Und wir sehen, dass im Windschatten dieser Urheberrechtsinitiative die Innenminister von Frankreich und Deutschland vorhaben, dass Polizeibehörden relativ unkompliziert missliebige Inhalte auf einen Index setzen können. Es soll sich gegen Terrorismus, Kinderpornografie und allgemeinen Hass richten - ein, wie ich finde, nicht sehr zusammenhängender Themenkatalog.

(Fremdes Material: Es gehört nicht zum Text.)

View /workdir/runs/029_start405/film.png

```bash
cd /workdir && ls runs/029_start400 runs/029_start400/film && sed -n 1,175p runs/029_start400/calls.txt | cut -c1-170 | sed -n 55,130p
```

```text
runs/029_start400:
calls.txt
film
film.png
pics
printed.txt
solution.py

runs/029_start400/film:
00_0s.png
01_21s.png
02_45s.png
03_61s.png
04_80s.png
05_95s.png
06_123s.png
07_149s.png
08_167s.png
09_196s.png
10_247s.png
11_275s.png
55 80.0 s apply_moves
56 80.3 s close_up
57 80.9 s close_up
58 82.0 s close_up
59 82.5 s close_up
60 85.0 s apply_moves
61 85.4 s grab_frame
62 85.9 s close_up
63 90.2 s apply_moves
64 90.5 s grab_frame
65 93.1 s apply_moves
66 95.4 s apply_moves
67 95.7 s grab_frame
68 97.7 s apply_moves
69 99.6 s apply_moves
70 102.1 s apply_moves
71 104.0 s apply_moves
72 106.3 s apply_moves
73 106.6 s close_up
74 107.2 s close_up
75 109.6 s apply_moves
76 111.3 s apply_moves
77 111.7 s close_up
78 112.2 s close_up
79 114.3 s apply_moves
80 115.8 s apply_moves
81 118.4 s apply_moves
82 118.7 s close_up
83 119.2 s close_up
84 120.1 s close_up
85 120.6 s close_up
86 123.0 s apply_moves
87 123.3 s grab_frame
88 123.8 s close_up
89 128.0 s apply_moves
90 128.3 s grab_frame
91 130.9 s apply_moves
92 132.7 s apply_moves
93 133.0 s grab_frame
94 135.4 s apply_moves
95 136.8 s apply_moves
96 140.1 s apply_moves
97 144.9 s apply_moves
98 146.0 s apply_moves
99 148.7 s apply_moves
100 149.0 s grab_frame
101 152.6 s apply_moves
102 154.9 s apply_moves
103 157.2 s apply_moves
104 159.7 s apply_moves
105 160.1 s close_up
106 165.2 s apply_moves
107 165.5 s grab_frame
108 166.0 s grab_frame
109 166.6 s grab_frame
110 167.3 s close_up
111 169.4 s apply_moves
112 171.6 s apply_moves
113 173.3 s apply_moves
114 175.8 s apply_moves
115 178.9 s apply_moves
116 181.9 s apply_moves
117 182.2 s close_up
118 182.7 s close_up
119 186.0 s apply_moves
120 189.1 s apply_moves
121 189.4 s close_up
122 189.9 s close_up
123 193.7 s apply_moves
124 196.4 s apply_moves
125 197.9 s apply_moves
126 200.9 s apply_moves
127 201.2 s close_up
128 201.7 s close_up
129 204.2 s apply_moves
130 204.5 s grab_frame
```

Ich sorge mich um rechtsstaatliche Prinzipien, wenn nun nationale Behörden beliebig Inhalte auf den Upload-Filter setzen können. Das ist eine Gefahr für die Meinungs- und Pressefreiheit.

Wenn Upload-Filter eine Zensur-Infrastruktur schaffen, wie wollen Sie Urheber und ihre Werke effektiv vor Missbrauch schützen?

Da gibt es verschiedene Mechanismen. Ich halte das Stay-Down-Prinzip für sinnvoll: Wird ein Inhalt einmal von einem Hosting-Provider rechtmäßig heruntergenommen, muss er verhindern, dass dieser Inhalt wieder hochgeladen wird. Damit habe ich kein Problem, im Gegenteil. Hier bleibt es dann aber bei der gestuften Verantwortung der Provider. Durch Upload-Filter wird dem Provider proaktiv undurchsichtiges Handeln aufgezwungen. Für den Betroffenen muss allerdings Transparenz herrschen: Er muss wissen, warum welcher Inhalt gelöscht wurde und wie er dagegen vorgehen kann.